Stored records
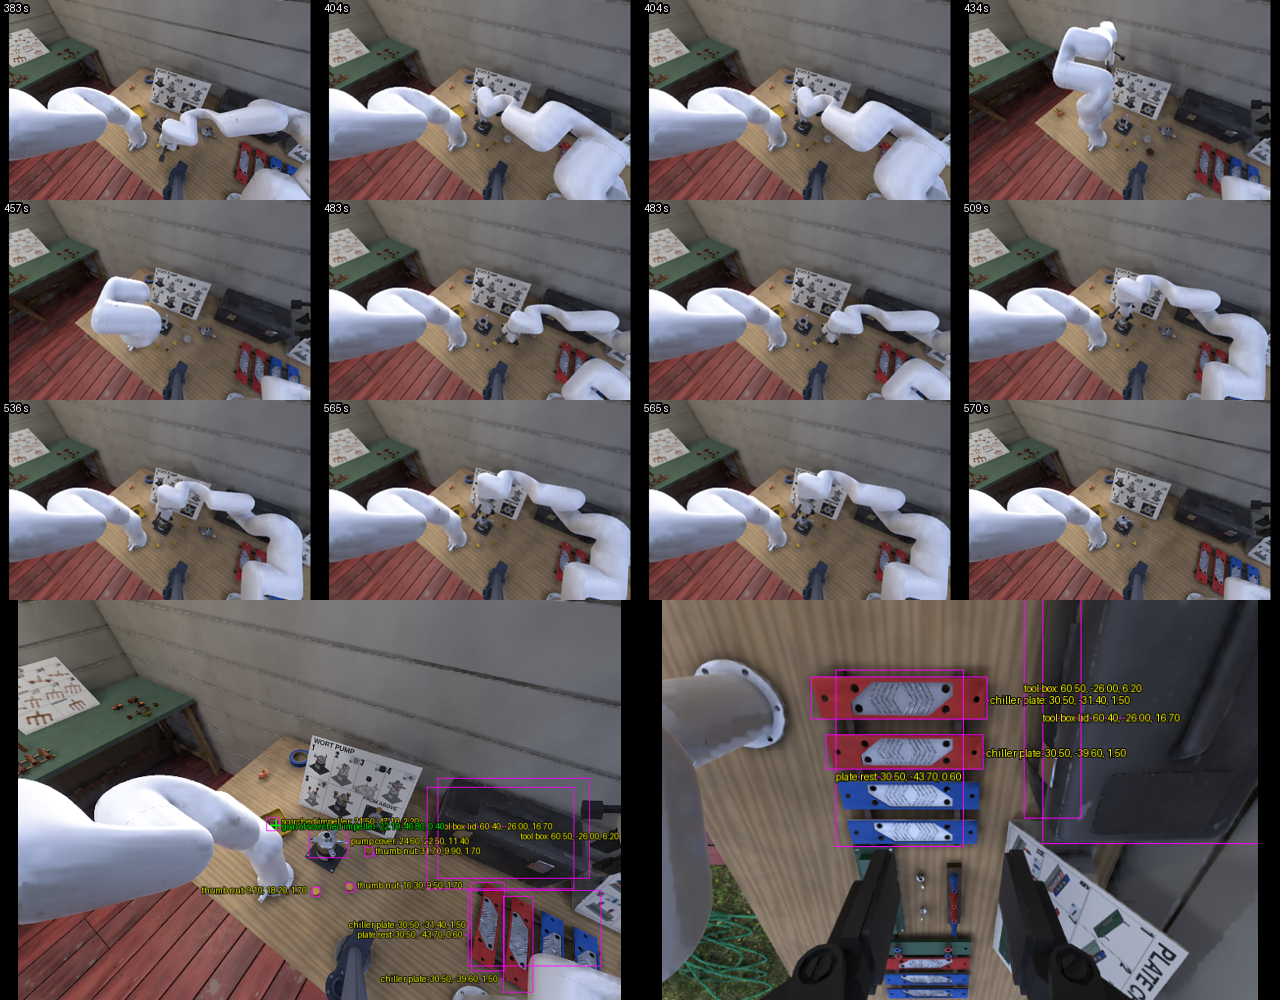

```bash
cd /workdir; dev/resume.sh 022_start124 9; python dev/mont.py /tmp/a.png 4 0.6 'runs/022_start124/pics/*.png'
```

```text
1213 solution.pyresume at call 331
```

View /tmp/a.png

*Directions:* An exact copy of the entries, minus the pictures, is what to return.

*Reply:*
```bash
cd /workdir; dev/resume.sh 022_start124 9; python dev/mont.py /tmp/a.png 4 0.6 'runs/022_start124/pics/*.png'
```

```text
1213 solution.pyresume at call 331
```

View /tmp/a.png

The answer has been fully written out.